Je sais qu’il y a un fond de vérité dans toutes ces rumeurs, même si elles sont teintées d’hyperbole. Le remords s’installe. Je me mets à chercher des façons de me racheter et de rétablir mon statut d’adropos. Alors je me suis demander si nous ne pourrions pas reterritorialiser l’étude scientifique d’adropos dans notre école et peut-être la rebaptiser : au lieu de « Anthropistikes Epistemes », ce serait « Adropistikes Epistemes ». Ma motivation pour la recherche renaît. Toute la nuit des pensées me traversent l’esprit sur cette nouvelle entreprise. Nous pourrions vendre le palatographe à un magasin d’éléphants blancs et faire des expériences en laryngographie à la place. Le mystère d’adropos résidant dans la vibration des cordes vocales. Si nous pouvons établir la stimulation émotive ressentie par adropos à l’écoute de la transition glottale voisée, nous pourrons constituer une ‘Communauté affective d’Adropos’. Une fois les sujets identifiés, nous pouvons étudier leur habitat, leurs habitudes alimentaires, leurs rituels et croyances, leur système de parenté, leurs divinités, leurs schémas de migration et de sédentarisation, et quelles relations affectives ils entretiennent avec d’autres communautés. Il fallait que je mette au point ma nouvelle théorie et méthodologie pour étudier adropos. J’ai passé la semaine suivante à pomper des idées chez tous les Opouloi du département qui s’y connaissaient en Théorie. L’un recommandait une approche en terme de créature en notre époque de post-humanisme. Pense à la Métamorphose de Kafka, m’a-t-il dit. Un autre me conseillait de méditer sur la compresser spatio-temporelle des ophiolites du du massif des Troodos afin d’apprécier le temps profond et d’envisager adropos dans un avenir de développement durable. Il y avait aussi un partisan de l’action sociale. Lui, c’était un filadropiste qui voulait « embrasser » tous les adropoi affectés par la crise économique.

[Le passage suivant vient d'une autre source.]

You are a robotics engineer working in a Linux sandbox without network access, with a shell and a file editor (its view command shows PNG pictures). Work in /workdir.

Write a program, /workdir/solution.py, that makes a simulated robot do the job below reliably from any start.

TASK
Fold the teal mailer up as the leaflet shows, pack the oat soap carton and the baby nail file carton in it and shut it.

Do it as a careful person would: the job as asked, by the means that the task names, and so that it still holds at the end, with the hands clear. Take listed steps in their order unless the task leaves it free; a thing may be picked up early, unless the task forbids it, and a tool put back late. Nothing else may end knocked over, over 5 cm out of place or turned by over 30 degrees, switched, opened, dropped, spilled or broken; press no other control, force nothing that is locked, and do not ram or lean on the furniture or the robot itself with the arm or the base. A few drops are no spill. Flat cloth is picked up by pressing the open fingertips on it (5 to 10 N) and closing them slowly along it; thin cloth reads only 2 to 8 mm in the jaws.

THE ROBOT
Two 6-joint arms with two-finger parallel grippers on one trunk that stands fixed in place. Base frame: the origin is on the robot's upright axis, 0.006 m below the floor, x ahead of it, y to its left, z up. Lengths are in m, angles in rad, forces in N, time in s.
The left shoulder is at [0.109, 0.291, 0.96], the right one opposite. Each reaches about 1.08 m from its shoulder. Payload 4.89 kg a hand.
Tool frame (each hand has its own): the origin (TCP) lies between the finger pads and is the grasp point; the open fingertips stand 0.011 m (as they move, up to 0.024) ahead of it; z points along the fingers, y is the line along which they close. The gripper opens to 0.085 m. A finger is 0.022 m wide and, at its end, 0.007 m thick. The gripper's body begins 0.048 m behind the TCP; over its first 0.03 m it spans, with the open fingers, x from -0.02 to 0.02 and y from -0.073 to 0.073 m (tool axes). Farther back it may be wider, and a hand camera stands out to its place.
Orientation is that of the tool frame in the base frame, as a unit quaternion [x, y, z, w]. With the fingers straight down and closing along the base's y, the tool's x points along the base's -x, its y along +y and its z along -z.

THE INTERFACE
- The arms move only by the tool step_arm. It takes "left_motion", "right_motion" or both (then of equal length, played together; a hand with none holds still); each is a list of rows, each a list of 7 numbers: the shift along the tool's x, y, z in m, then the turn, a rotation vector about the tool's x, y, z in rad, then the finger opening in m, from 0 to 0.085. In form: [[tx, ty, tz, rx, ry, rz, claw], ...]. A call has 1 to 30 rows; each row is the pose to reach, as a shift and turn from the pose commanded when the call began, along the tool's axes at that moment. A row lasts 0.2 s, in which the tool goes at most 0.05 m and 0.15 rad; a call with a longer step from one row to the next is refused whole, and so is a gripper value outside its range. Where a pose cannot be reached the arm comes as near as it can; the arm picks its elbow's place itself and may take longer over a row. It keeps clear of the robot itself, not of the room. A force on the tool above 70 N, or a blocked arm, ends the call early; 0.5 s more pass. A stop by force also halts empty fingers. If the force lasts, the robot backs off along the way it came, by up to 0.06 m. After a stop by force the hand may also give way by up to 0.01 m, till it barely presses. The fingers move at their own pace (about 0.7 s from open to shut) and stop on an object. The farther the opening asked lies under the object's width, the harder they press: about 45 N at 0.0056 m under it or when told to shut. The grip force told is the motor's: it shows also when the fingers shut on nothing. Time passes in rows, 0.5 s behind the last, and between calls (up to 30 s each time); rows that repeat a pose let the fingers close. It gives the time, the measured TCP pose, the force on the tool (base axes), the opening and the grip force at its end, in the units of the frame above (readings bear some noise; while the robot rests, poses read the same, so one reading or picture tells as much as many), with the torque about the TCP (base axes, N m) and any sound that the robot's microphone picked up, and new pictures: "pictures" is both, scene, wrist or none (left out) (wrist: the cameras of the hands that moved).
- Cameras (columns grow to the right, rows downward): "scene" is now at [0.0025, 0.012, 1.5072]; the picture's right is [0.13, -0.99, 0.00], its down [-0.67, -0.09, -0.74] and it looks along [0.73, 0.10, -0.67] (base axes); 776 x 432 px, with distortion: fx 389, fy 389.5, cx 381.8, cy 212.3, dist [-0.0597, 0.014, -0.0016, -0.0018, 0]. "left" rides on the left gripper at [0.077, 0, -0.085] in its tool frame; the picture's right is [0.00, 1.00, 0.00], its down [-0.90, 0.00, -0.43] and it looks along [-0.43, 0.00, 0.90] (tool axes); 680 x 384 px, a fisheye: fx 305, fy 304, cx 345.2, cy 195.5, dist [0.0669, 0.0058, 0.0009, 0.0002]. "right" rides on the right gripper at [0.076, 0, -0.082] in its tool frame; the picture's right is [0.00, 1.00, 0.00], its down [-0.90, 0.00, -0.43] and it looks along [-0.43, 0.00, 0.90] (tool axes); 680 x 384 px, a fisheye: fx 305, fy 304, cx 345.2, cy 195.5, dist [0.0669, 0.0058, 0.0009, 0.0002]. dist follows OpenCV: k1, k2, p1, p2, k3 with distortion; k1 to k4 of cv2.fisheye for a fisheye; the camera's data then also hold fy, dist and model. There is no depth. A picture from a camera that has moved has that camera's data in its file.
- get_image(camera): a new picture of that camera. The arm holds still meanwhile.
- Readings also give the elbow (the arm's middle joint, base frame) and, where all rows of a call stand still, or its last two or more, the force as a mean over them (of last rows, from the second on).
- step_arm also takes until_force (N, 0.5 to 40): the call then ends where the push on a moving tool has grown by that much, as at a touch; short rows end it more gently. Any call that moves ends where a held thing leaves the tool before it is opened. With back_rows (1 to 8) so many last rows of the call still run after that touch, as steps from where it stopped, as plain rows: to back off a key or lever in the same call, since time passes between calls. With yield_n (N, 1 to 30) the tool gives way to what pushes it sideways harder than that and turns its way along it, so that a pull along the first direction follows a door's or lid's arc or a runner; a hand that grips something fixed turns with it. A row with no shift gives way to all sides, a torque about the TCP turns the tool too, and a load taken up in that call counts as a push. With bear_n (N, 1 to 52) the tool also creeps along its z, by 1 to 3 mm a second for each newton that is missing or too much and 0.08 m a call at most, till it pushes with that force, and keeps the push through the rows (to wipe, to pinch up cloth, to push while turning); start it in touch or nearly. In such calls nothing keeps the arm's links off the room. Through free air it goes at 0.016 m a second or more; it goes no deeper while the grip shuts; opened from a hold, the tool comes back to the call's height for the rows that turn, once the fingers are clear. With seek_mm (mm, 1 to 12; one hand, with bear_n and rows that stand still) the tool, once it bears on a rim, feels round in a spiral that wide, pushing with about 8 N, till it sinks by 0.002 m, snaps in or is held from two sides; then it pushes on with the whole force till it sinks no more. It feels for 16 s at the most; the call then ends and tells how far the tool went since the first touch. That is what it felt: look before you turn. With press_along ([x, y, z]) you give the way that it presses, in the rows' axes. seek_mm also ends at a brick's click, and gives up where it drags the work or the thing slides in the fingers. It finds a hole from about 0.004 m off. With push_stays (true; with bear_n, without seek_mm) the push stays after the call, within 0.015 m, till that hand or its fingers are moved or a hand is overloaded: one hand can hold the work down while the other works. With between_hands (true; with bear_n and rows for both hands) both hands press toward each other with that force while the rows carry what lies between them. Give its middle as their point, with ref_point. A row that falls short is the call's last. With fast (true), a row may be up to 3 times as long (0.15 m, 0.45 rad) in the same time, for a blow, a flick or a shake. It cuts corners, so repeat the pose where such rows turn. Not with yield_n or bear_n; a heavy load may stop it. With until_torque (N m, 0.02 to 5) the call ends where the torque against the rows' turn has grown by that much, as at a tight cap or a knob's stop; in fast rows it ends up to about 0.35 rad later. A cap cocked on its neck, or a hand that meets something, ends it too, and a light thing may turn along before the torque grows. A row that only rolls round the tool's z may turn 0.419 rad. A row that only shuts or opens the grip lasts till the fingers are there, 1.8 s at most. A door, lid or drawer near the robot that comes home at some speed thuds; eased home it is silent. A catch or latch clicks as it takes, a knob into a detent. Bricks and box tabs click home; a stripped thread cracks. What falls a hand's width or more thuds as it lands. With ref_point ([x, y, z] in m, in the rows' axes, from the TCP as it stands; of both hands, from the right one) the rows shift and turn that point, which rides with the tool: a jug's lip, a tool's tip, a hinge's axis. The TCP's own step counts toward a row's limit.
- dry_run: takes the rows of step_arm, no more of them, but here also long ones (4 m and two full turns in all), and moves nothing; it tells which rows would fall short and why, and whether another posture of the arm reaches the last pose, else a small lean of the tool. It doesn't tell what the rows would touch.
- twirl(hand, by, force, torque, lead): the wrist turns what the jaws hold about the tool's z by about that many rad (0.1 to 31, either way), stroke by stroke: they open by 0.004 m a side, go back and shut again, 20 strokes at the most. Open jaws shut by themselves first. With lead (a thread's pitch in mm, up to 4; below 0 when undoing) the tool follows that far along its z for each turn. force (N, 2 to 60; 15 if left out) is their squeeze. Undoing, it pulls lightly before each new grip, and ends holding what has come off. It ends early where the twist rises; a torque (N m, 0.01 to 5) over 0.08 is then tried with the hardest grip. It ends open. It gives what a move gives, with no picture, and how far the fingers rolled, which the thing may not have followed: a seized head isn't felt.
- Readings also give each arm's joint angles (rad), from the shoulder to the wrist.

Dans mon enthousiasme, je n’avais pas pris la peine de rencontrer Eramian avant de lui répondre. Cela pouvait tout aussi bien être un virus ou un pourriel, et j’allais me ridiculiser à nouveau comme avec le palatographe. J’ai envoyé un autre message pour proposer une rencontre. La réponse était signée Entafianos A. Entafianos et disait qu’Eramian était en « voyage », mais que lui, Entafianos, serait heureux de me rencontrer pour parler de ce projet. Ce devait être une invention d’Eramian, me suis-je dit. Entafianos Entafianos c’est aussi vraisemblable comme nom que Humbert Humbert. Quelqu’un est en train de me mener en bateau. Mais bon, si Eramian était le pendant insulaire de Vladimir Nabokov, allais-je me détourner de Nabokov parce qu’il voulait me faire rencontrer Humbert Humbert ? Entafianos était peut-être la créature imaginaire de quelqu’un, mais il avait un numéro de téléphone. Je l’ai appelé en proposant de passer à son bureau. Il a insisté pour venir plutôt dans le mien puisque le projet adropos n’était encore localisé nulle part. J’aurais bien voulu explorer son habitat pour voir si je pouvais le rattacher à une réalité reconnaissable qui serait plus qu’un personnage nomade de l’imaginaire d’Eramian portant un nom fictif et cryptique. J’ai néanmoins accepté une rencontre sur le campus, comme il répétait qu’il ne voulait surtout pas me déranger, ce qui flattait ma vanité professorale. Je lui ai délibérément donné des explications embrouillées pour être sûr qu’il se perde, m’appelle sur mon portable et que j’aille à sa rencontre. Rien ne me fait davantage plaisir que d’errer dans les cours de l’université pendant que mes collègues sont en train de débattre en Conseil d’administration si par exemple il ne faut pas déplacer le cours de Pensée critique en deuxième année pour donner aux étudiants un an pour penser avant de leur demander penser de façon critique. J’étais donc sous l’horloge à attendre son appel. Comme prévu il était de l’autre côté de la cour près du dattier. J’ai décidé d’appliquer les théories post-lacaniennes sur le langage et le désir à la méthodologie de terrain de Malinowski sur l’observateur/participant. Bref, j’ai décidé de m’approcher sans me faire voir et d’observer sa façon de marcher et de s’habiller avant qu’il ne puisse me voir.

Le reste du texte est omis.